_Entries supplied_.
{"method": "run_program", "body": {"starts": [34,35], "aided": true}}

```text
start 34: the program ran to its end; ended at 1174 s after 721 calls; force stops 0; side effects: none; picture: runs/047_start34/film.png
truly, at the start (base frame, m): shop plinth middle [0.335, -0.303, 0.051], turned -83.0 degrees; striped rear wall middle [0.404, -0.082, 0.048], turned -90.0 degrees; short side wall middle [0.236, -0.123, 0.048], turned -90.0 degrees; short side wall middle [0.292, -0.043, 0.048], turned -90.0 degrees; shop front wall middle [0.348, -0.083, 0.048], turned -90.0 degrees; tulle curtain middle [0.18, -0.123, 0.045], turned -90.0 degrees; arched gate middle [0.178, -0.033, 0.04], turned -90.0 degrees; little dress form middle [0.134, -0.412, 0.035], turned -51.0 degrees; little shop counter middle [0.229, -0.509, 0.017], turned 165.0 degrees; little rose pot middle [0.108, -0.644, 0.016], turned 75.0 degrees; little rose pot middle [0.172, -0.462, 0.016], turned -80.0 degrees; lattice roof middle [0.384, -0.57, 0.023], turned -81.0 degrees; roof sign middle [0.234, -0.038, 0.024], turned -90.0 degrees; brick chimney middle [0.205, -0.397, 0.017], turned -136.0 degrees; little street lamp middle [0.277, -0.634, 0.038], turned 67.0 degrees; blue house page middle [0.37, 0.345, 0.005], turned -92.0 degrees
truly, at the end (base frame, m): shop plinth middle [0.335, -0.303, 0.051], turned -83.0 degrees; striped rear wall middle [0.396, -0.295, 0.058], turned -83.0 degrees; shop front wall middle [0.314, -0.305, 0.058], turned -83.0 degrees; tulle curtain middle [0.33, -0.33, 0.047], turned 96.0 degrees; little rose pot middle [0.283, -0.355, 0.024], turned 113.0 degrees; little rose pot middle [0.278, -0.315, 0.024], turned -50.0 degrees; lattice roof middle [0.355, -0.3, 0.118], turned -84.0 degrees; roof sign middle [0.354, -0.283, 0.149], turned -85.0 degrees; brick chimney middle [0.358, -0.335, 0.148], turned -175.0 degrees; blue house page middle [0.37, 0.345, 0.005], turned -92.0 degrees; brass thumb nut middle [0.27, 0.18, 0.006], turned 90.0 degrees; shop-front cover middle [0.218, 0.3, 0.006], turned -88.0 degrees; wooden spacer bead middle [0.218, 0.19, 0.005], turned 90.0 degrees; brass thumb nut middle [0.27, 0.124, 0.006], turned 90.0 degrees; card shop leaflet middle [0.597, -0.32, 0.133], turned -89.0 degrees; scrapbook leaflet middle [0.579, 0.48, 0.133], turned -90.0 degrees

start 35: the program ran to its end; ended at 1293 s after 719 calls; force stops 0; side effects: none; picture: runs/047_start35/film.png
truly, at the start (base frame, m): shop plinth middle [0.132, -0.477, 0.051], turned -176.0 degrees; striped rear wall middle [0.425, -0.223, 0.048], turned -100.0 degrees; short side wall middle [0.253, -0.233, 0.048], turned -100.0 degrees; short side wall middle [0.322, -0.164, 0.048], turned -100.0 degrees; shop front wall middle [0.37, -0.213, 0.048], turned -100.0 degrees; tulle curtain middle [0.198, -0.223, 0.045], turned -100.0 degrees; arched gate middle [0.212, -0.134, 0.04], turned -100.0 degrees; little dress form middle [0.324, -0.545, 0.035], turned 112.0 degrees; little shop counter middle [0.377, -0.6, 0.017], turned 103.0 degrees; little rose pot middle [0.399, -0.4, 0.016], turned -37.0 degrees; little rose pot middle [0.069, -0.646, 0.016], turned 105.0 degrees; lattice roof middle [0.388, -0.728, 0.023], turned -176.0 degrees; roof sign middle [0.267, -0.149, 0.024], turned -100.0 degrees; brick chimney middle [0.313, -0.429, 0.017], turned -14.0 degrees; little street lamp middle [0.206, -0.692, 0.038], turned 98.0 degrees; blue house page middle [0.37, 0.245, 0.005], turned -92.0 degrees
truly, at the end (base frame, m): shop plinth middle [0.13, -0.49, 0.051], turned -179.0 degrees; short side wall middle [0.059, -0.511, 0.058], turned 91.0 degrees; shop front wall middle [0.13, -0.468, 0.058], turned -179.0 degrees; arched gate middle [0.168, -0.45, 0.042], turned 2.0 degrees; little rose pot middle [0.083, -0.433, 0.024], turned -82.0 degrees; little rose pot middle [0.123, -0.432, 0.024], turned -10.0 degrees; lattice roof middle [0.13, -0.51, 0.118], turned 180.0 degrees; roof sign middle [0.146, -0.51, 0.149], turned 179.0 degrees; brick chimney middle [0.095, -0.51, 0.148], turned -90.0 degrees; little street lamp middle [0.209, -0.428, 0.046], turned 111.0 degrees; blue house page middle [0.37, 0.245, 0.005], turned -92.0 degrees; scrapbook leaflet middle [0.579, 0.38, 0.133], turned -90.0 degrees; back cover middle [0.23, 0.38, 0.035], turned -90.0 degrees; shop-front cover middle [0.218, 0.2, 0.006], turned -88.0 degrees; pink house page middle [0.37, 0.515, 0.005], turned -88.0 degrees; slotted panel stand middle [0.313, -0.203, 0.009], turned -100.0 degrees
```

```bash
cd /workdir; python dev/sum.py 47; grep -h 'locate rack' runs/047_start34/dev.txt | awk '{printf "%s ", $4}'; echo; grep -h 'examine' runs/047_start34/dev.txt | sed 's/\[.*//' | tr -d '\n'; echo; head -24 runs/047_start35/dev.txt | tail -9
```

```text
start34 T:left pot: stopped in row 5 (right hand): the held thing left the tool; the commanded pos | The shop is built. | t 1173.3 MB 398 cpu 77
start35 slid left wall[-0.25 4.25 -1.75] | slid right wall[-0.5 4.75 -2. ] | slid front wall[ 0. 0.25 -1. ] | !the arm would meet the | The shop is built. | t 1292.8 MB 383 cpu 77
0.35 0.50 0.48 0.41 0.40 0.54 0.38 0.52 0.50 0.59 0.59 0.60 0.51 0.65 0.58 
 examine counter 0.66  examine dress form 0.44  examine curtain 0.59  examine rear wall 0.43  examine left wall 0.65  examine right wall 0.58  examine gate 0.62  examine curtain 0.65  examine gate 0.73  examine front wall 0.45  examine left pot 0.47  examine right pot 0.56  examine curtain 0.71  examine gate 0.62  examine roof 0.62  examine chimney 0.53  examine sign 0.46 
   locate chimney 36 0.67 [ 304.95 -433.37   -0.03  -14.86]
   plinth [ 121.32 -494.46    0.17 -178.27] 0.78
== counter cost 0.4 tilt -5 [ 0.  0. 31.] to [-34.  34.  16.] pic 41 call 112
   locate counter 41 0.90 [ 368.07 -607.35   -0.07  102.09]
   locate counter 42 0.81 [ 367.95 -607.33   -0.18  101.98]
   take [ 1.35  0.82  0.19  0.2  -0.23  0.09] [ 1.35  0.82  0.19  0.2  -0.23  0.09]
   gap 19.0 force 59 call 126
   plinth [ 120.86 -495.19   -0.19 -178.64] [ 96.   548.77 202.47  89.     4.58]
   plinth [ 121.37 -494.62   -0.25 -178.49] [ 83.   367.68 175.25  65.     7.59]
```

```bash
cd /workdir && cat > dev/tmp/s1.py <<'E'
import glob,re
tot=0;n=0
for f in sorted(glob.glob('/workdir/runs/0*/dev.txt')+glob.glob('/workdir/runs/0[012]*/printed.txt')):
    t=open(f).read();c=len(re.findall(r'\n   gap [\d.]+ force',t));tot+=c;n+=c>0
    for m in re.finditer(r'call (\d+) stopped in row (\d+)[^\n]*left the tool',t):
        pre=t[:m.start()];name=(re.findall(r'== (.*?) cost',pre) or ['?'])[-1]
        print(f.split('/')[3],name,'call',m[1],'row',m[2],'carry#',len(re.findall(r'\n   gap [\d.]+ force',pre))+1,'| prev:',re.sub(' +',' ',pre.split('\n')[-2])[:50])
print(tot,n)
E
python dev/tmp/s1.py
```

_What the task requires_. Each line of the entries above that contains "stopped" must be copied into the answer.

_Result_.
start34 T:left pot: stopped in row 5 (right hand): the held thing left the tool; the commanded pos | The shop is built. | t 1173.3 MB 398 cpu 77
    for m in re.finditer(r'call (\d+) stopped in row (\d+)[^\n]*left the tool',t):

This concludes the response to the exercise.